Libertarians: The Colorado Times Recorder has an article titled, “Colorado Libertarians Learn How to Win Elections.” I’m not sure why a hyper-left, hyper-partisan site cares about that (maybe because Libertarians sometimes hurt Republicans?). Anyway, as I replied, “If the key point of advice wasn’t ‘quit the Libertarian Party and join a major party’ this is all just bullshit.”
Nuclear: There’s a bill, 1080, calling for a study “on the feasibility of using small modular nuclear reactors as a carbon-free energy source in the state,” Krista Kafer writes.
Antisemitism: Students report that someone glued “pork products onto the door to a [Jewish] student’s dorm room.”
Boebert: Adam Frisch intends to challenge Lauren Boebert again. Republicans are in real trouble with this seat, and deservedly so.
Transgender: The legislature quickly killed a Republican bill (1098) to exclude transgender participation in sports. See Brianna Titone’s statement. My take: Although I see some room for restrictions at the highest levels of certain sports, a general ban is stupid.
Guns: Duh: “Bans or restrictions that specifically target ‘assault weapons’ increase demand for handguns, which are associated with the vast majority of firearm-related violence.” See my recent article on the Colorado proposal.
Charter School: A “new Denver Public Schools charter school expected to open soon, with a mission that emphasizes Black excellence,” 9News reports. I wish the school well. But I’m a little nervous about some of its advertising. It says, “5280 Freedom School is where Black people are loved, valued, safe, and free to be themselves in a place where students become leaders for social change.” As I mentioned, “It goes without saying that a public school advertising itself as a place ‘where White people are loved, valued, safe, and free to be themselves’ would not go over well.”

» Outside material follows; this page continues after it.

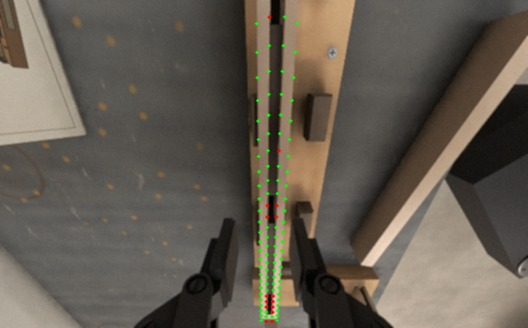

Crisis Centers: Allegedly some anti-abortion “crisis” pregnancy centers “use deceptive advertising and promote the use of unproven medical treatments,” reports the Denver Post. I haven’t studied the matter enough to have an opinion. Anyway, there’s a legislative effort to crack down on them. In principle, government has a rightful interest in going after fraud.
Conversion Therapy: The Gazette published a strange article about the “debate” over gay “conversion therapy,” as Colorado Pols reviews. My take: Such therapy is abusive and properly restricted. However, it is interesting that some people are dead-sure that “conversion therapy” for minors always is wrong but that “gender-affirming care” for minors always is okay.